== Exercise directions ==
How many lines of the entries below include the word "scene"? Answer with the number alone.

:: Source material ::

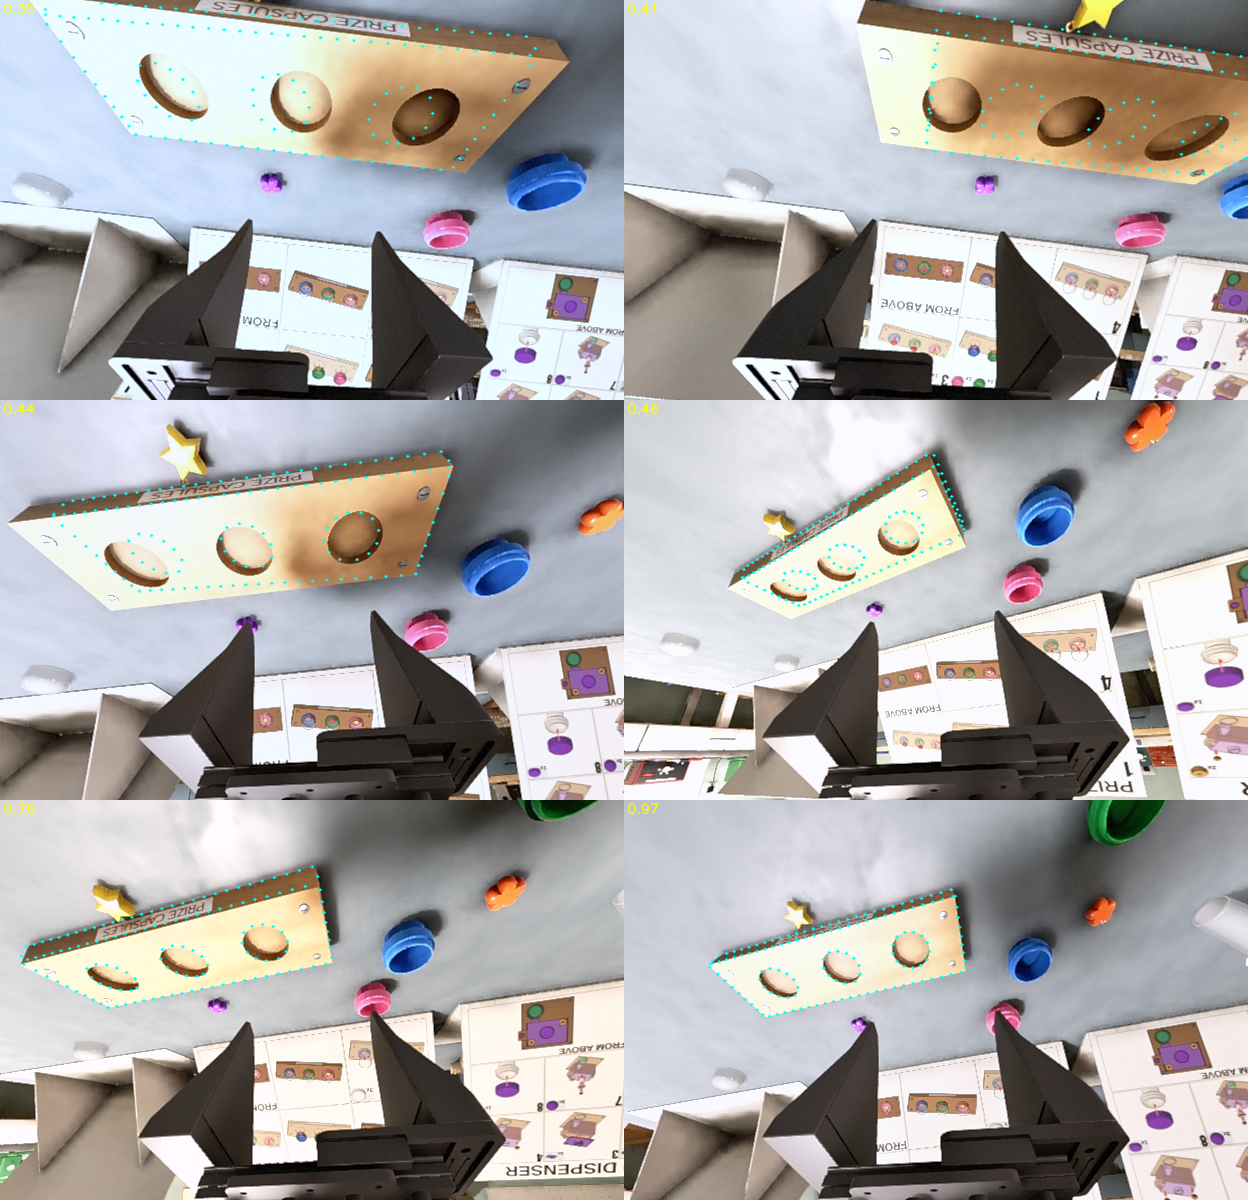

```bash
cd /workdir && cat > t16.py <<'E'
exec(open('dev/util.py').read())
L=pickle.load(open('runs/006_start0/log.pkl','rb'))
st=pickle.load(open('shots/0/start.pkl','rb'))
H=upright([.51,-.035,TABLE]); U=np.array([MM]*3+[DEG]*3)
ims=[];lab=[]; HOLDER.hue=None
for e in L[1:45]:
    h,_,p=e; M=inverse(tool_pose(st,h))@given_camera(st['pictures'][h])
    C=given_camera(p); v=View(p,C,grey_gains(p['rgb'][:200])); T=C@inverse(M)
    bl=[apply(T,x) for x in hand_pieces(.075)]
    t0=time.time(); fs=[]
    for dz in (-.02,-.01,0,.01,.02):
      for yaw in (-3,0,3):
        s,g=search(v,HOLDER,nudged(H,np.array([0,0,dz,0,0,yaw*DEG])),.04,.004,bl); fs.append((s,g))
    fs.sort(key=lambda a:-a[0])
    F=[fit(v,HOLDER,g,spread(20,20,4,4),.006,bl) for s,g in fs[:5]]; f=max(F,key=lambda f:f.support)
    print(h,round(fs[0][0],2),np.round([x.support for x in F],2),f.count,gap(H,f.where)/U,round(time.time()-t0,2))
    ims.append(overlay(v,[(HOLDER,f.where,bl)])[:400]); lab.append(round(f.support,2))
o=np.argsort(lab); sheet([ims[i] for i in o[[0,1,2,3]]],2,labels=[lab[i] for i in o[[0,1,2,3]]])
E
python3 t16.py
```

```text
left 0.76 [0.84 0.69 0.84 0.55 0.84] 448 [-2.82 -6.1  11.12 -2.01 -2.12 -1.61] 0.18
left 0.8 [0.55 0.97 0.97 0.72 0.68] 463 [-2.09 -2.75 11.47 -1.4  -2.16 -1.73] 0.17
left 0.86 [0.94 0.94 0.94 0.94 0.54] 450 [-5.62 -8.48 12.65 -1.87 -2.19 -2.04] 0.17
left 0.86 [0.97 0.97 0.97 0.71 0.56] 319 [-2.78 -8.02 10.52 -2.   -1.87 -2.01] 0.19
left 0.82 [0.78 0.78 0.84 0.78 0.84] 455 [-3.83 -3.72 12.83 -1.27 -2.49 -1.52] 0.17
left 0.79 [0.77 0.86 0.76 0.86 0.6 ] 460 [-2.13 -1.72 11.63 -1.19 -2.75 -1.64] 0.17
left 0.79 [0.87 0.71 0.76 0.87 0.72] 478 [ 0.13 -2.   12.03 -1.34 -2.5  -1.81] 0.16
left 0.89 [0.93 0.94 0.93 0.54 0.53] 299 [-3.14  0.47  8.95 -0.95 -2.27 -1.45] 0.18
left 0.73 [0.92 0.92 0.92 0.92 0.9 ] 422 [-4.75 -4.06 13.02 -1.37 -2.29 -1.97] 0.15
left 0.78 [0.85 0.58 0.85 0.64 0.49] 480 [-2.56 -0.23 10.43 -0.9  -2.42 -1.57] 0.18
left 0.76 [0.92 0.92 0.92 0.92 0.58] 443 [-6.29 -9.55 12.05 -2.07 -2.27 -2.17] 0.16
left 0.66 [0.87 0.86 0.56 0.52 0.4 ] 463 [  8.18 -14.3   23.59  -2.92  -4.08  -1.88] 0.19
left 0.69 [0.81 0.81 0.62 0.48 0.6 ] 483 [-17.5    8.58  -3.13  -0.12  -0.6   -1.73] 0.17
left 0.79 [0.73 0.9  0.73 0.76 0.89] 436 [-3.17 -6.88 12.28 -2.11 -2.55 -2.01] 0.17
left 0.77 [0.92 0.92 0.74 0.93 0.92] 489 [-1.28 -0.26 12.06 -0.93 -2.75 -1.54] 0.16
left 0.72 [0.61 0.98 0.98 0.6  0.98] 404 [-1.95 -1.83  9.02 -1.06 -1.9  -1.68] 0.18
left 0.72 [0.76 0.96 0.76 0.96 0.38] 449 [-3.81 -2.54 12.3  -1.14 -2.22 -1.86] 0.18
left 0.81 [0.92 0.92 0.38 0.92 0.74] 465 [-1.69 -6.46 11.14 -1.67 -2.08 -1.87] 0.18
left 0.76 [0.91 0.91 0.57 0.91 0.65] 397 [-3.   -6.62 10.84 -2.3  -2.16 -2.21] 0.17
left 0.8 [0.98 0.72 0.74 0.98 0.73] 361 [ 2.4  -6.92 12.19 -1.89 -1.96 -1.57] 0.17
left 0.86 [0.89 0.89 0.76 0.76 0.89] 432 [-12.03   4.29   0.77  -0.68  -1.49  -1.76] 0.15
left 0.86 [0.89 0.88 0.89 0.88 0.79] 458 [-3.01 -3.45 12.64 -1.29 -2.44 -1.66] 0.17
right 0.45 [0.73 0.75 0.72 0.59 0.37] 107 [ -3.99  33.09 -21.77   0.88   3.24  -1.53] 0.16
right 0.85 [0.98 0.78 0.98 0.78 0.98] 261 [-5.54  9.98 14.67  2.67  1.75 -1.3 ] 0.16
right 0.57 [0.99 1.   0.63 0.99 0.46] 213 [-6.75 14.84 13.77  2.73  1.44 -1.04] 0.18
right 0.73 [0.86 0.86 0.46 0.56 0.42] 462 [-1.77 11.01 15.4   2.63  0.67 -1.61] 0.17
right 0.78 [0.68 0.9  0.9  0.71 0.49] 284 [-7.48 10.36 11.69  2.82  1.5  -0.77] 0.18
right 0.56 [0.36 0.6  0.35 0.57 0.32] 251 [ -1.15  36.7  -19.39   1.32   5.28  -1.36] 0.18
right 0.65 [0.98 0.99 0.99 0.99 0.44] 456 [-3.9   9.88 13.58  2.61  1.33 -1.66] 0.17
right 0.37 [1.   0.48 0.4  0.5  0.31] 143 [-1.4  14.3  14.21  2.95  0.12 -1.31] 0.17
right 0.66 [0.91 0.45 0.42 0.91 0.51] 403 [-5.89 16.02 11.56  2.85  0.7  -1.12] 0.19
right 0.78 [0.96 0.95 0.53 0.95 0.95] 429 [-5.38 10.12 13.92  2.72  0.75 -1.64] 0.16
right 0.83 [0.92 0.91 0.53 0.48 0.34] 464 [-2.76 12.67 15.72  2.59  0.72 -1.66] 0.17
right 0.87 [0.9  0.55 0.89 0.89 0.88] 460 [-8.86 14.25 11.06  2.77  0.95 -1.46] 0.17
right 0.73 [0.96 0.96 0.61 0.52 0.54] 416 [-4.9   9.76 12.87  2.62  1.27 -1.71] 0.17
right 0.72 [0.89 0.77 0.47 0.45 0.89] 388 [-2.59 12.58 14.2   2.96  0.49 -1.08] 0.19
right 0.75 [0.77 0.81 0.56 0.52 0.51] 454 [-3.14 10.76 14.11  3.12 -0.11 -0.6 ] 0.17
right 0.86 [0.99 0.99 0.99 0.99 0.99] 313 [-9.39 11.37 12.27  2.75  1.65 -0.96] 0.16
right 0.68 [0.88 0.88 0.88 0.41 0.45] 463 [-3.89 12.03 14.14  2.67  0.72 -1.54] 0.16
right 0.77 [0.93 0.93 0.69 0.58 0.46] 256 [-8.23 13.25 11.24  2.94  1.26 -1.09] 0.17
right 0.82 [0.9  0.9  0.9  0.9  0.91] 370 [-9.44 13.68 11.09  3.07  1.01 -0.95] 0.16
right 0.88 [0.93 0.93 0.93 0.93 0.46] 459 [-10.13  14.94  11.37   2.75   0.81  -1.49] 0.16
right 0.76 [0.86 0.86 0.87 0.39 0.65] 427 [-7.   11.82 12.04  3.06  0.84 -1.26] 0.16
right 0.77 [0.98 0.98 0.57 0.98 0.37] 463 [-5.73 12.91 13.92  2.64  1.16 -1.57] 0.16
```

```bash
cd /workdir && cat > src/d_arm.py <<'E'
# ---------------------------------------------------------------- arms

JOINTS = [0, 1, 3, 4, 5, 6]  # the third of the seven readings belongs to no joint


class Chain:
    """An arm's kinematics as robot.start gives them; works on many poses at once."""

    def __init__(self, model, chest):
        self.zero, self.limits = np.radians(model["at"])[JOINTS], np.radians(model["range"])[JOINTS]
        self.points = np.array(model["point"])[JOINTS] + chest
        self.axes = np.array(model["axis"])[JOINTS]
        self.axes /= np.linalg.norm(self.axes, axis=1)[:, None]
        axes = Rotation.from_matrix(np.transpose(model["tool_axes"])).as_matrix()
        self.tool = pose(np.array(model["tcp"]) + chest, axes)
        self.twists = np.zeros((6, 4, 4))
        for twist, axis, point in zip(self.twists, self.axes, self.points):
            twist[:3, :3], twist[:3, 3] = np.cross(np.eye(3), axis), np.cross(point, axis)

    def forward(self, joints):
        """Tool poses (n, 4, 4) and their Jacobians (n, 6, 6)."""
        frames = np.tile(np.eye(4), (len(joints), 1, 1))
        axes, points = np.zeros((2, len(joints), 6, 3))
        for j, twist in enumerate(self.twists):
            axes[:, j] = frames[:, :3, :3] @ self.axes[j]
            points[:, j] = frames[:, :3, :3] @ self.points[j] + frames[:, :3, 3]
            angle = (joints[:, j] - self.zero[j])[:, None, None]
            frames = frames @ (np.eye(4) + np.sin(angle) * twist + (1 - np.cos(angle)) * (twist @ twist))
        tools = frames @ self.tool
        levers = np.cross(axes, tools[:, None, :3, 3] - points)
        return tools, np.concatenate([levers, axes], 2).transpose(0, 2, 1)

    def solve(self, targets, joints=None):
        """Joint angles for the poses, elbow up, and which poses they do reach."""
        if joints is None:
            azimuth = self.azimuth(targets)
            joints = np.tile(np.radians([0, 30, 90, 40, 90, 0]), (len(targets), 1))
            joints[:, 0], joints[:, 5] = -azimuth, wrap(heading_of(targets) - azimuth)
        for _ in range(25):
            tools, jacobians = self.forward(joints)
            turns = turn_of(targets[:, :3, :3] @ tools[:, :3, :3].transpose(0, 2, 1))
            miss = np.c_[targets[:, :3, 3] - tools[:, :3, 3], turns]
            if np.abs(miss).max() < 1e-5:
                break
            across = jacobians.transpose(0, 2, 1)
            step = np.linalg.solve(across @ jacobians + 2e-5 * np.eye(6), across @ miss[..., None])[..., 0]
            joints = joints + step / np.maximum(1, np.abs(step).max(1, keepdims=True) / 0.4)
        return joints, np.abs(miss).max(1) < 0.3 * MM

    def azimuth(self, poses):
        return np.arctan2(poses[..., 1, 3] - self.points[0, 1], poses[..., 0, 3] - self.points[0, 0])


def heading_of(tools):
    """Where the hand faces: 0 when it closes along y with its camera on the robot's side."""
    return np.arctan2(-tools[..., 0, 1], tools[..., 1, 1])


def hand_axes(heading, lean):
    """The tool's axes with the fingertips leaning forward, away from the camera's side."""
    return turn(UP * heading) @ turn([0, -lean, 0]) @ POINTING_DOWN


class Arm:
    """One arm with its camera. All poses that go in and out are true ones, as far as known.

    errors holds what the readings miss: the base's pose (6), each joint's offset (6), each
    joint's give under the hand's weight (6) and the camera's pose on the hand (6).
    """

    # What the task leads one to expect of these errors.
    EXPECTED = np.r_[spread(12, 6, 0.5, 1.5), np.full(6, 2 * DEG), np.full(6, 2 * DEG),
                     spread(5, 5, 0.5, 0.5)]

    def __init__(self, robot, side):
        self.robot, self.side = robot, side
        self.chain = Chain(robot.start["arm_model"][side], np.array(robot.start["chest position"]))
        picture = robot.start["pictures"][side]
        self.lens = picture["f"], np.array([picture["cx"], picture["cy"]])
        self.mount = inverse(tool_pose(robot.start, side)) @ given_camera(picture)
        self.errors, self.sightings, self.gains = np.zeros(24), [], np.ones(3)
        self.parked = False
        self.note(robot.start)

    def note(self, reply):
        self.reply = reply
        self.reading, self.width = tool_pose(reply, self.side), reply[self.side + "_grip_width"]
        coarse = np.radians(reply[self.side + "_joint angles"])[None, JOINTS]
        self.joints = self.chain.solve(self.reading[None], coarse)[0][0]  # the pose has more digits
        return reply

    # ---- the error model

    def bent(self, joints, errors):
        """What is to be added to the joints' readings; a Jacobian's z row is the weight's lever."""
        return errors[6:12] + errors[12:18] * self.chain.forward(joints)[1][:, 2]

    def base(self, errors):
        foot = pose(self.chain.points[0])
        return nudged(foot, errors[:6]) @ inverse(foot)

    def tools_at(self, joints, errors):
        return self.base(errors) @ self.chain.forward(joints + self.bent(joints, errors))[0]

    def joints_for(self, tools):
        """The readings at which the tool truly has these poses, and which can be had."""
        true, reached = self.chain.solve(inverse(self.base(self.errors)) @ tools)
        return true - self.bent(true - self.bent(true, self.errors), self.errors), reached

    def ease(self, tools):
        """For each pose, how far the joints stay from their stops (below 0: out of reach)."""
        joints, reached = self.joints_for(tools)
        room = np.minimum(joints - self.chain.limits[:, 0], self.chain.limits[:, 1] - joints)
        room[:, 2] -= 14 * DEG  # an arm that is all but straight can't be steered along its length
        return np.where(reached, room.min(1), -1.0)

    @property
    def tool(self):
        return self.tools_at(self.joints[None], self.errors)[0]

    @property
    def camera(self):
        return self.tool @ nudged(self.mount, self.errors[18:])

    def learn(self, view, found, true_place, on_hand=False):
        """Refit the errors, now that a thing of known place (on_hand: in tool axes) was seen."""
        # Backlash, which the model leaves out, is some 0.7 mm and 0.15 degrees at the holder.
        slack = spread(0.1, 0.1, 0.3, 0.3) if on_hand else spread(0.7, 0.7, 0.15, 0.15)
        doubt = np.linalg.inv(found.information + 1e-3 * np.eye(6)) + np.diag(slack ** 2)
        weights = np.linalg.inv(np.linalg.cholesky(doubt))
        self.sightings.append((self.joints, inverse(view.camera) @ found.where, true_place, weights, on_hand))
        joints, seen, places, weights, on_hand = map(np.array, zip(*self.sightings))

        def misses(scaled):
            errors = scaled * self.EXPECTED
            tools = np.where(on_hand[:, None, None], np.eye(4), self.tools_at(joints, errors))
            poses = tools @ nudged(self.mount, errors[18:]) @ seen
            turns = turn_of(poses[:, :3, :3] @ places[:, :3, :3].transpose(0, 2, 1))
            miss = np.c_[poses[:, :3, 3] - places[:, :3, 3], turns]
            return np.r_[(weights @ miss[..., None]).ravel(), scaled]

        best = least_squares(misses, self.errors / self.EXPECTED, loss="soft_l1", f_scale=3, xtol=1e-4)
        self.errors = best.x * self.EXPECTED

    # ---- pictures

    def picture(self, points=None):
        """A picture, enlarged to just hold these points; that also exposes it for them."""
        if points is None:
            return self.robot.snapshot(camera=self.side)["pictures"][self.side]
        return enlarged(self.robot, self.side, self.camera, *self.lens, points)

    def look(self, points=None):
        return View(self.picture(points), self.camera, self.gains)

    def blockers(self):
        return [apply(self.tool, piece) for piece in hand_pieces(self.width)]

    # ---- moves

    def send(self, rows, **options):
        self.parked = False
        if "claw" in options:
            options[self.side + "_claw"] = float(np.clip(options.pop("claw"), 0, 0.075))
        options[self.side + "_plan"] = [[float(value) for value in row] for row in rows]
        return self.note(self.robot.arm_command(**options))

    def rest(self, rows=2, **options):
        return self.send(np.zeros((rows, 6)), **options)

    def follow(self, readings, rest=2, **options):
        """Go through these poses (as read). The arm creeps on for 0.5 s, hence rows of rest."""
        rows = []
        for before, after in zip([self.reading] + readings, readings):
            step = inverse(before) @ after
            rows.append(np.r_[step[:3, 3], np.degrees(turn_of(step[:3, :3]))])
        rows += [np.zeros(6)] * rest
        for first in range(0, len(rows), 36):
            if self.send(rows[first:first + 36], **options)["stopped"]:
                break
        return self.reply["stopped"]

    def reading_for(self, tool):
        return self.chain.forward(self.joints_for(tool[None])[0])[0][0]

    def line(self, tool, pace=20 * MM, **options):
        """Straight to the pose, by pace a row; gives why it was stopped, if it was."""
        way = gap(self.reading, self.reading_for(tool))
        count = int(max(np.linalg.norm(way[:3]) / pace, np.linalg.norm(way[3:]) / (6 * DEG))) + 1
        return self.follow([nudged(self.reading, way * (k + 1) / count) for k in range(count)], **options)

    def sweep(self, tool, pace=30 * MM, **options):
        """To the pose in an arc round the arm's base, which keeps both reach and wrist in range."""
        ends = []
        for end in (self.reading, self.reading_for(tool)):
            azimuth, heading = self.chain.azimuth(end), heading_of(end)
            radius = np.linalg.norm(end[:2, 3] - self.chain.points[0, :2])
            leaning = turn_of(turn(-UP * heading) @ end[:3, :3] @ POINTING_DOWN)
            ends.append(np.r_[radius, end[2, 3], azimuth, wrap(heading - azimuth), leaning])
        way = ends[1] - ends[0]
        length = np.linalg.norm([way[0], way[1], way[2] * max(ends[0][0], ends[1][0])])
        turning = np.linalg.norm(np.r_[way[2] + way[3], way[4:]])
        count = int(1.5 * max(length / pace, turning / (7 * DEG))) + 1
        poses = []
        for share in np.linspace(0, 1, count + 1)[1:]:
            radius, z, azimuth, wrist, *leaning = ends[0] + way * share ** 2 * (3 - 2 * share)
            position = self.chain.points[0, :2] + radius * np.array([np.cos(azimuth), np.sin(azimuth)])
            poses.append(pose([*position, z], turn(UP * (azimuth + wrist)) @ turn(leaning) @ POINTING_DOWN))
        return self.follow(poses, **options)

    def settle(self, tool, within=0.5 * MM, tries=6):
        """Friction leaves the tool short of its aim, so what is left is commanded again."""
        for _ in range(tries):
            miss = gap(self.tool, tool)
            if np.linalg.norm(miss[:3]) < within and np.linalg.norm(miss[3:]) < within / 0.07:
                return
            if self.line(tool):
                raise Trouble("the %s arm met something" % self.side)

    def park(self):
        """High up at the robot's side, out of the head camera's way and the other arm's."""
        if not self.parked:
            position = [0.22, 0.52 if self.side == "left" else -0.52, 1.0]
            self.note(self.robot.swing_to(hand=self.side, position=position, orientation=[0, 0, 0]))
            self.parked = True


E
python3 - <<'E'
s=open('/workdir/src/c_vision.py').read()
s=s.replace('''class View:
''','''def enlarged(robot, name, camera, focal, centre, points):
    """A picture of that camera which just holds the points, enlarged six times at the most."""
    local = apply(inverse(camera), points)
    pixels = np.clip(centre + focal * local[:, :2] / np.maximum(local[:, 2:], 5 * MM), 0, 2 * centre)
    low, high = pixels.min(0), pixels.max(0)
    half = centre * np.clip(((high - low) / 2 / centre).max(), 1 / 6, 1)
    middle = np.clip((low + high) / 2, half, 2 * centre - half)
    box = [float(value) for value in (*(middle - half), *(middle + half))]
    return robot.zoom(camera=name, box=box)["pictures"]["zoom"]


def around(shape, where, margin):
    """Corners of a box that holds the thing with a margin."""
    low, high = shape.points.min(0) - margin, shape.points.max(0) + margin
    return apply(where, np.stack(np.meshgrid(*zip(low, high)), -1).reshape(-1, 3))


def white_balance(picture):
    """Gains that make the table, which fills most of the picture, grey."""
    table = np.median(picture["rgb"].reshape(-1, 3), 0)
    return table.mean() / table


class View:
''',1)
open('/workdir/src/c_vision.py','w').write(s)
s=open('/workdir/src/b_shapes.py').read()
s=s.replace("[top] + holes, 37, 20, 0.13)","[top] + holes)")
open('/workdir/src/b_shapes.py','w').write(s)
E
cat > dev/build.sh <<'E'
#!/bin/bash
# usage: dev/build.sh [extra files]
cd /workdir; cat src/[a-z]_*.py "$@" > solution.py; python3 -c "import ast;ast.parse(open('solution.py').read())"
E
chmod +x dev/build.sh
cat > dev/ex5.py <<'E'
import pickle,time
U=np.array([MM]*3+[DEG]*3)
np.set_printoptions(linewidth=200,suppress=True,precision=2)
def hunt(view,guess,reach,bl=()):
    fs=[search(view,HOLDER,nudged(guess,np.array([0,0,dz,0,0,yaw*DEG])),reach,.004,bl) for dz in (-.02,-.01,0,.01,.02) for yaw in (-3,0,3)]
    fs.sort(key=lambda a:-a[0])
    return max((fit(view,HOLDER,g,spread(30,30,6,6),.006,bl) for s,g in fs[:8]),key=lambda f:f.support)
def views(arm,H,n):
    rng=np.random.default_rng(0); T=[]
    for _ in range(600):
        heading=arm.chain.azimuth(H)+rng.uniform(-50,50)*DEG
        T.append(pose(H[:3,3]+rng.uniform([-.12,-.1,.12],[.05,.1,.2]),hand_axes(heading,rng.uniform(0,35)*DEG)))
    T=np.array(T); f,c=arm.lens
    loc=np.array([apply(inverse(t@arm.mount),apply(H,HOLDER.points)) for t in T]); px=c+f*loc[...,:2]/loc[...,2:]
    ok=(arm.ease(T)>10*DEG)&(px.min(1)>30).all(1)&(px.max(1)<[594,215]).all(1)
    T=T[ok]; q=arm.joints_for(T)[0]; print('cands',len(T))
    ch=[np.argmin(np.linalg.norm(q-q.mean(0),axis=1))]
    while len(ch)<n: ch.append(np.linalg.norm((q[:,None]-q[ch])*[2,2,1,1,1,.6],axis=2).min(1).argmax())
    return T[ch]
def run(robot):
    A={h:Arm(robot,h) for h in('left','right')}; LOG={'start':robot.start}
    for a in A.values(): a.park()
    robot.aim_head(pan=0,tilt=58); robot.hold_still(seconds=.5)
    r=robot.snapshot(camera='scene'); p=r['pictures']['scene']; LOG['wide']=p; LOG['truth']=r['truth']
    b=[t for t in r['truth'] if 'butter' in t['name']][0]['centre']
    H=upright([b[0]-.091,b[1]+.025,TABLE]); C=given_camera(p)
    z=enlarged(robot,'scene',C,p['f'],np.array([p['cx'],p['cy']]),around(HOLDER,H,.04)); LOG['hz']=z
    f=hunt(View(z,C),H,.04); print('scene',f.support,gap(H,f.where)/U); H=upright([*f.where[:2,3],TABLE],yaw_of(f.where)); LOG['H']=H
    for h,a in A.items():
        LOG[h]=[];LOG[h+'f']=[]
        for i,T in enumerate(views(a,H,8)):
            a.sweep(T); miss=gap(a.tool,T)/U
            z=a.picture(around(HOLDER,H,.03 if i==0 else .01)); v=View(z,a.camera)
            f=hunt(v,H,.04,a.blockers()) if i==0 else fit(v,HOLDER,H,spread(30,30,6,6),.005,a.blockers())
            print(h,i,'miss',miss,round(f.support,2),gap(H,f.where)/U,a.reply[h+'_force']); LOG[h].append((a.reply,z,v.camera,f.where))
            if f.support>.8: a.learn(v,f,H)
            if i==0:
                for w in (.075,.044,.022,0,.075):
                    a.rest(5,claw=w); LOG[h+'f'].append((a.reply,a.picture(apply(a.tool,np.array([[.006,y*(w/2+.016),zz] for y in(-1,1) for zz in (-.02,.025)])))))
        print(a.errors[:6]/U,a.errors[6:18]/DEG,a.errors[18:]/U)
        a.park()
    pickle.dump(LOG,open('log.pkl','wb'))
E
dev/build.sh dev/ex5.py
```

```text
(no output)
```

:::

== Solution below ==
3